In fact, there's little-to-no correlation between eye fluid glucose and the body’s blood levels, making it useless for tracking the rapid glucose changes seen in the bodies of insulin injectors.
Why is glucose testing so important?
Regularly checking your blood glucose level is a critical part of managing diabetes, particularly the Type 1 variant, as it requires constant monitoring and insulin injections to manage glucose levels.
Go too low and you risk anything from wobbly hypos to sudden unconsciousness and fits; stay too high for too long and the reward is potential damage to the body and long-term complications.

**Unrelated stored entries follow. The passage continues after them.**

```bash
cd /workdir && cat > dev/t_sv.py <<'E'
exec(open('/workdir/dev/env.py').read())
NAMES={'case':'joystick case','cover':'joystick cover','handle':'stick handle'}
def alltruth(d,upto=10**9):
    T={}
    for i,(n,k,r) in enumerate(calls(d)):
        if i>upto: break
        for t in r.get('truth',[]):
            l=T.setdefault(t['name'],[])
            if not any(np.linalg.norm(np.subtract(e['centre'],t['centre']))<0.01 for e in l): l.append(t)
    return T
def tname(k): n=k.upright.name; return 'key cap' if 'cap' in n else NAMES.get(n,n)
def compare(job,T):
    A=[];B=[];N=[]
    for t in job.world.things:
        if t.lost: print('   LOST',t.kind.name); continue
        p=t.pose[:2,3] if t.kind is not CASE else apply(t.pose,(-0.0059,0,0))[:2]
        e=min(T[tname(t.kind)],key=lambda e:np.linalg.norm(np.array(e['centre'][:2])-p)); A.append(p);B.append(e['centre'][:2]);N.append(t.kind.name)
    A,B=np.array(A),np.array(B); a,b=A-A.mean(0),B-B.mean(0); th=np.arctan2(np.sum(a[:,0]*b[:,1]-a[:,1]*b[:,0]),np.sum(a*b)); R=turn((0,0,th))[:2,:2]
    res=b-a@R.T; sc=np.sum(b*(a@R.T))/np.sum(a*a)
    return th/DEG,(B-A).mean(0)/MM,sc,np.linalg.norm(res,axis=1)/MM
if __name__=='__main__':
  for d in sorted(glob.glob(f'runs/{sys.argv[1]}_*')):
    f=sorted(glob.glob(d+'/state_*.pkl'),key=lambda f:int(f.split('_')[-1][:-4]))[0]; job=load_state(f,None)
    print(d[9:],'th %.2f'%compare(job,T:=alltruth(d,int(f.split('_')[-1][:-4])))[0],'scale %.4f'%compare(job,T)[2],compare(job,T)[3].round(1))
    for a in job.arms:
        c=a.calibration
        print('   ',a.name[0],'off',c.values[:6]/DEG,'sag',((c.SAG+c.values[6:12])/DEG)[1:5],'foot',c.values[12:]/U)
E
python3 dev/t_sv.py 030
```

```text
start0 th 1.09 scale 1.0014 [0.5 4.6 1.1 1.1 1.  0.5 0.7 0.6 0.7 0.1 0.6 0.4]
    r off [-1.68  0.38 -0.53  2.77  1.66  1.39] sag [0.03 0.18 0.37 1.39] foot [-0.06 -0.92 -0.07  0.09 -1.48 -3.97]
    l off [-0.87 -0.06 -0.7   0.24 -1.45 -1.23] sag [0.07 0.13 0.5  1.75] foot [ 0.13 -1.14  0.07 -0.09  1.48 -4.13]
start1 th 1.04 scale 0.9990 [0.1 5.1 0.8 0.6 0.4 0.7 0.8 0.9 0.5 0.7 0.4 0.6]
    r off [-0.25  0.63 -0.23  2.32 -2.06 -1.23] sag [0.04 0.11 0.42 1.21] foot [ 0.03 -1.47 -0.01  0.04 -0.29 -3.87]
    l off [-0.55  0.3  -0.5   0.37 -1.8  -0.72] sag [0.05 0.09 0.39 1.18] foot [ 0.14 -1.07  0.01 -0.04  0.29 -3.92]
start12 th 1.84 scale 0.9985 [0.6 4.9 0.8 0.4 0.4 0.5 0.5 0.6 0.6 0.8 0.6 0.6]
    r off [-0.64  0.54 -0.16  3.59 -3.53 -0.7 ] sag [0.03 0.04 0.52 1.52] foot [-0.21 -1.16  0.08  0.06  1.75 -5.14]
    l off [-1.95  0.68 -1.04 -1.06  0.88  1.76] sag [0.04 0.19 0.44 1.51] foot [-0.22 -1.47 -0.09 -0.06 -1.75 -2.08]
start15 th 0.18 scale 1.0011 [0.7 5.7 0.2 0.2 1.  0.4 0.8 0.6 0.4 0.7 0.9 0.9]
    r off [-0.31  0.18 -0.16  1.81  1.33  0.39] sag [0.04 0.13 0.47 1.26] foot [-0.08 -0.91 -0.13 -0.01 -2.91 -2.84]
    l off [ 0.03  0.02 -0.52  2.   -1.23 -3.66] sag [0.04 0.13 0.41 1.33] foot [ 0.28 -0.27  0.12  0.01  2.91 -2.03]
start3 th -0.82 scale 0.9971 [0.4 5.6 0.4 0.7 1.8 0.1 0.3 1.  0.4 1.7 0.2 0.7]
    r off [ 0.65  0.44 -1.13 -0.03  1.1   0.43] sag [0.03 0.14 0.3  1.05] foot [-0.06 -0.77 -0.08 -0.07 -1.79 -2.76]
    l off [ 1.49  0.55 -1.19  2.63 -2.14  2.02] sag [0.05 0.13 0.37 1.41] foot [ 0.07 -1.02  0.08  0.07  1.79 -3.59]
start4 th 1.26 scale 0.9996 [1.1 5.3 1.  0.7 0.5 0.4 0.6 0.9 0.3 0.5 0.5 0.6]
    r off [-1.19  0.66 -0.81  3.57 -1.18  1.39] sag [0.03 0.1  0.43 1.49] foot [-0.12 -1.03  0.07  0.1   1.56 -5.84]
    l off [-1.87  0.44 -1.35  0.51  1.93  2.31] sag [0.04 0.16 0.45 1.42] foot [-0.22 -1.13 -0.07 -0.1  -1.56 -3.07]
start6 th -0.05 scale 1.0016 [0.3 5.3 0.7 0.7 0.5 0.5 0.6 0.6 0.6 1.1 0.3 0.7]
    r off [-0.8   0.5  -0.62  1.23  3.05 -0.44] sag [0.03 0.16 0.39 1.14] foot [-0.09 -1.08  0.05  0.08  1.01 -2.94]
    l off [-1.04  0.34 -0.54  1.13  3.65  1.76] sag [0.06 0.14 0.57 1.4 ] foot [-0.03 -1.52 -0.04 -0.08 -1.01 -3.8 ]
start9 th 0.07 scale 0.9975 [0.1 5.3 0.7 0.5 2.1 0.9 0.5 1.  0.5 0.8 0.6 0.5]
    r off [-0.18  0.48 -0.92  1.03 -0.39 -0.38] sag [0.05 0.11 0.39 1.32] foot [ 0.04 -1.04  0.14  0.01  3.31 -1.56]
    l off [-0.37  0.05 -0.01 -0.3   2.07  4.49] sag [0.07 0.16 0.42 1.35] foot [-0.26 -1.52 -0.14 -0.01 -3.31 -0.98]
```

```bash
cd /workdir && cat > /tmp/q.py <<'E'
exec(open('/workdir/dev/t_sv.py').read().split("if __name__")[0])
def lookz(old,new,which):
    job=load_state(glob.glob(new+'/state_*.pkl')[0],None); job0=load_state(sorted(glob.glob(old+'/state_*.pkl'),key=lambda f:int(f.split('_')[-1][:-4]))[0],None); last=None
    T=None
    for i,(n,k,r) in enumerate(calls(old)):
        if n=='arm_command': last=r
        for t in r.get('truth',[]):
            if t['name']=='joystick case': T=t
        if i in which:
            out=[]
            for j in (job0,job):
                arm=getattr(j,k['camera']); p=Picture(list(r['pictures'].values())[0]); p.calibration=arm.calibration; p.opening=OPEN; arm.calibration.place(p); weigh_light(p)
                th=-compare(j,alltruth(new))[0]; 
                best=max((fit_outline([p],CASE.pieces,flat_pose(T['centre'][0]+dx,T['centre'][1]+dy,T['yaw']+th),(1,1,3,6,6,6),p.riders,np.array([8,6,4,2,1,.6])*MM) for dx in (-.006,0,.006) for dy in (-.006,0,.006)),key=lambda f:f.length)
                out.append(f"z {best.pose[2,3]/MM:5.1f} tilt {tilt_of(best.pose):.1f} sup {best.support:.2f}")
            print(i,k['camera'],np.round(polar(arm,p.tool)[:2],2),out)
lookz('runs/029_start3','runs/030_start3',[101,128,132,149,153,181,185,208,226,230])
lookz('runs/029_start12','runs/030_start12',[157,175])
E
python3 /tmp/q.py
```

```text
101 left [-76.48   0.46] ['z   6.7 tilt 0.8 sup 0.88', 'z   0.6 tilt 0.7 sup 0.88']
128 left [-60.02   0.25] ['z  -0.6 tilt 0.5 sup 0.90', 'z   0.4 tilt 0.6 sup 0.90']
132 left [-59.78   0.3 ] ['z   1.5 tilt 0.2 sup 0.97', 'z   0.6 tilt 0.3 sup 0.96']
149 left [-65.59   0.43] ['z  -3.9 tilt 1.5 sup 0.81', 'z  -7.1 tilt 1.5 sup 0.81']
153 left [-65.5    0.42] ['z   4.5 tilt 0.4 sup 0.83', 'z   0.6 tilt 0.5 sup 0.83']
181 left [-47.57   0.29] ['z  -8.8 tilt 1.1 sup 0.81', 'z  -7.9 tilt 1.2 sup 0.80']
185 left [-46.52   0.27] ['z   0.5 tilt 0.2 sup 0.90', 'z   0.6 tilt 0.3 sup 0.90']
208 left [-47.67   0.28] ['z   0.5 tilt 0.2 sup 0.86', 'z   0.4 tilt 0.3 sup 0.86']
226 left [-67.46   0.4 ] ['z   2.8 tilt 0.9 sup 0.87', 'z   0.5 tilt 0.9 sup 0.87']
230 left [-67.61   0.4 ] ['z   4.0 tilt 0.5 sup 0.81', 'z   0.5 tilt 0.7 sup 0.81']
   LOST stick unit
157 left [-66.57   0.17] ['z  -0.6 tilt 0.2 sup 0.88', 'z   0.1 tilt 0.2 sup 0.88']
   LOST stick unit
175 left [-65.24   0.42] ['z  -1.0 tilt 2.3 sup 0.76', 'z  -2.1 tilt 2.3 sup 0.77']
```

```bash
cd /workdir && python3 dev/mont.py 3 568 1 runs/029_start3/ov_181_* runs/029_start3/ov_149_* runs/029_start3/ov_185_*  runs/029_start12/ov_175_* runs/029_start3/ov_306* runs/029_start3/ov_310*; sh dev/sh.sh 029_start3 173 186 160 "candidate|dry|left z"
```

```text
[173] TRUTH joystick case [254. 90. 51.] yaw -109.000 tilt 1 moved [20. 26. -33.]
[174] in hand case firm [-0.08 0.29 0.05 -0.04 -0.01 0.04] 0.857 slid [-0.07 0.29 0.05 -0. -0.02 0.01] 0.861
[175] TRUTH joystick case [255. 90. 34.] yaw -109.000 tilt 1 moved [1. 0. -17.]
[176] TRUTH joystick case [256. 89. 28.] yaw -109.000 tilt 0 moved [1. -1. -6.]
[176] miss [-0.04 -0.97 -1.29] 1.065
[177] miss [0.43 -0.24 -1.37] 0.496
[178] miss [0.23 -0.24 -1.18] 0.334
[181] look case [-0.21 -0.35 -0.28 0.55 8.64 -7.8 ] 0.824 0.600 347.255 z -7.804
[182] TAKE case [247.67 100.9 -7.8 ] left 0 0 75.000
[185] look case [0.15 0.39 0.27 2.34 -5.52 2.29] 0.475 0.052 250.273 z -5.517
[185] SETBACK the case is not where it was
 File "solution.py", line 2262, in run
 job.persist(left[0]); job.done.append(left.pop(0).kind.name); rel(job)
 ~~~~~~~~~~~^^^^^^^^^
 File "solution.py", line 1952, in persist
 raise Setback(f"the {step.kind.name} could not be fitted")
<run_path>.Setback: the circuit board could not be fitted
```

That’s why more blood testing, more often, is advised to stay on top of these fluctuations, although when it involves making yourself bleed five or six times a day it’s not the most fun thing to do.
That’s why everyone with diabetes in their lives wants a non-invasive option; something that makes seeing what your blood’s on as easy as checking the time.
Microsoft says that EasyGlucose’s results at this early stage are within seven per cent of industry error norms, with 100 per cent of results falling within the 'clinically accurate' frame.
If Chiang's efforts are, indeed, true and replicable by clipping the $10 (about £7.50, AU$14.50) lens attachment on the five-year-old Huawei your mother's hoping to nurse through until at least 2022, it’ll be a rare, genuine case of some kid and a smartphone trapping, taming, and triumphantly riding home on one of the medical world’s longest-running unicorns.